Those tasked with drafting - and administering - contractual payment provisions in construction contracts, will be all too familiar with the requirement for those provisions to be compliant with the Housing Grants, Construction and Regeneration Act 1996. Indeed, over the years we have seen a steady stream of cases examining precisely what 'compliance' means in practice. The latest of these to come before the TCC is the case of Lidl Great Britain Limited and Closed-Circuit Cooling Limited T/A 3CL.
Lidl, a household name and retailer, and 3CL, an industrial refrigeration and air-conditioning contractor, entered into a framework agreement which enabled the parties to enter into individual work orders each of which was to constitute a separate contract. The first order was the subject of the dispute. The framework agreement and order entitled 3CL to submit a payment application where certain milestones were met. As a result of meeting milestones, 3CL sought payment in the sum of £781,986.22.
Lidl argued that the payment application was invalid; the response submitted by Lidl was a valid payment notice; and that the terms of the contract (including the necessity for a valid invoice to be submitted – which it said 3CL failed to comply with) were compliant as regards to the final date for payment. The dispute was initially referred to adjudication in April 2023 following which 3CL were successful. Lidl then issued a Part 8 claim in which it sought declaratory relief that 1) the adjudicator's findings in law were wrong; and 2) the adjudicator's decision in any event breached natural justice and was unenforceable. 3CL in turn issued a Part 7 claim seeking summary judgement enforcing the adjudicator's decision. Both claims were heard together by His Honour Judge Stephen Davies in the TCC.
The judgement touches on a number of areas of payment law that have proved fertile ground for disputes over the years; including arguments compliance with certain provisions were condition precedent. It also serves as another reminder of the high bar that it to be overcome for those seeking to overturn a decision on the basis of a breach of natural justice. For the most part, it suffice for the purpose of this note to say that all Lidl's arguments both in pursuance of its Part 8 claim and defence of 3CL's Part 7 enforcement claim were unsuccessful.
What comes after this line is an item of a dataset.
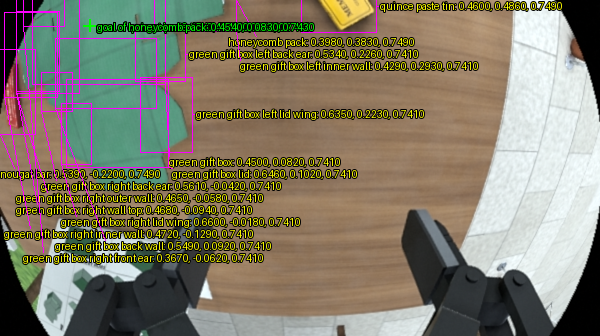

Of particular relevance though was the court's interpretation of Section 110(1)(b) of the Act as it applies to determination of the final date for payment. By way of reminder, section 110(1)(b) provides that:
"Every construction contract shall— provide for a final date for payment in relation to any sum which becomes due. The parties are free to agree how long the period is to be between the date on which a sum becomes due and the final date for payment."
The payment mechanism in question (which had of course been agreed as between the parties) provided that 3CL were to submit a valid VAT invoice and that the final date for payment would follow thereafter. Accordingly, (on Lidl's case) where no VAT invoice had been submitted, the final date for payment had not occurred.
The question for the court was whether a contract term which provides for a final date for payment other than by reference to a specified period between the due date and the final date for payment is compliant with s.110(1)(b).
The court found that it was not:
"If it was open to a paying party to include a provision which required the fulfilment of some further condition between the due date for payment and the final date for payment, that would have the effect of driving a coach and horses through the wording and the clear intention of this part of the Act, which is to allow the parties a wide discretion as regards when payments become due under a contract, constrained only by the requirement that it be an adequate mechanism and the specific anti-abuse provisions of s.110(1A) and (1D), but in contrast a much narrower and more circumscribed discretion as regards the final date for payment - only as to the length of the period between the due date and the final date.
I can see that the potential for abuse is not present to anything like the same extent where, as in this case …., the only additional requirement is for the contractor to serve a VAT invoice as well. However, if the way in which Parliament has decided to address this problem is to introduce a blanket prohibition on party autonomy as regards the ascertainment of the final date for payment save as to the length of the period, it is not for the courts to allow parties to agree terms which go beyond that narrow limit simply because they do not appear to have the same potential for abuse."
The linking of the final date for payment to provision of a VAT invoice is an amendment that regularly crops up in contracts we see. We would recommend reviewing your standard amendments to ensure that future contracts do not contain such provisions and instead specify a fixed period between the due date and final date for payment.
For those with such provisions in existing contracts, the effect of this decision is that the non-compliant clause cannot be relied on and the final date for payment will instead be as provided for by the Scheme for Construction Contracts – namely 17 days from the due date.